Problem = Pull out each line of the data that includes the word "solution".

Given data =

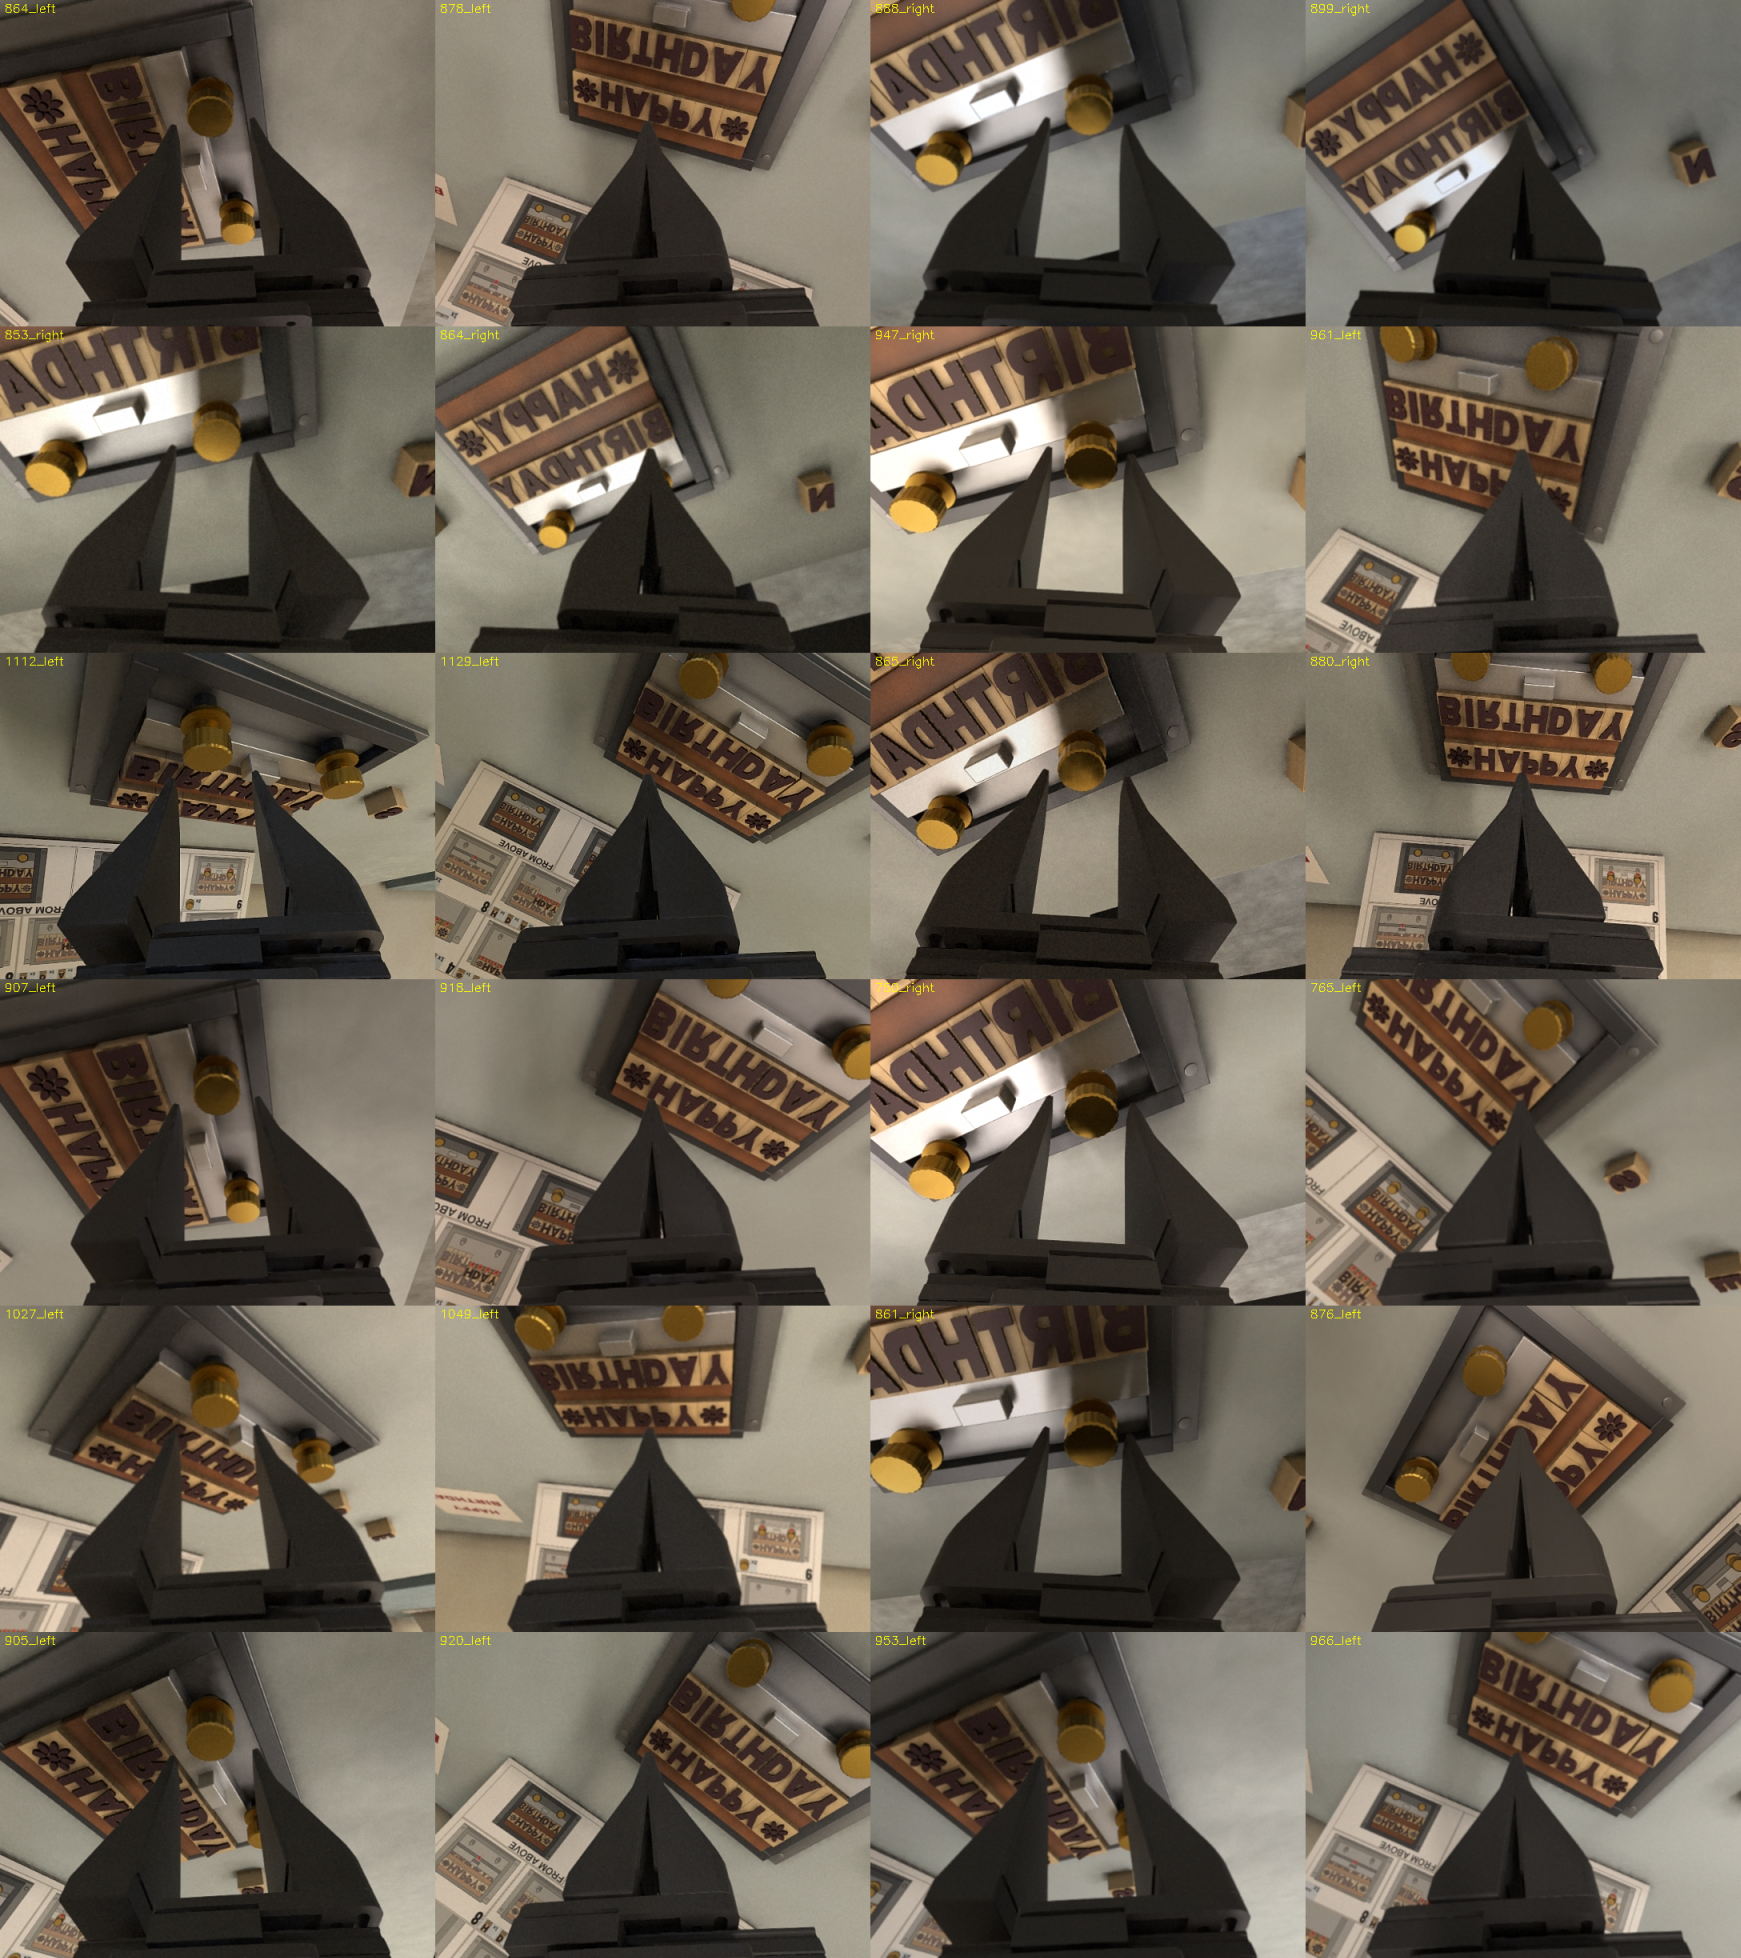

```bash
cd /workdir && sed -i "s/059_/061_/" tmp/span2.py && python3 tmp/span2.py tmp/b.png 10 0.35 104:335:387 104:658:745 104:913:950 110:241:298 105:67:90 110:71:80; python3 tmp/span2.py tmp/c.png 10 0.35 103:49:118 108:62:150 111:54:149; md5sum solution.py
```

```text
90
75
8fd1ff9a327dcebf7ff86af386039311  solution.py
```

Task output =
cd /workdir && sed -i "s/059_/061_/" tmp/span2.py && python3 tmp/span2.py tmp/b.png 10 0.35 104:335:387 104:658:745 104:913:950 110:241:298 105:67:90 110:71:80; python3 tmp/span2.py tmp/c.png 10 0.35 103:49:118 108:62:150 111:54:149; md5sum solution.py
8fd1ff9a327dcebf7ff86af386039311  solution.py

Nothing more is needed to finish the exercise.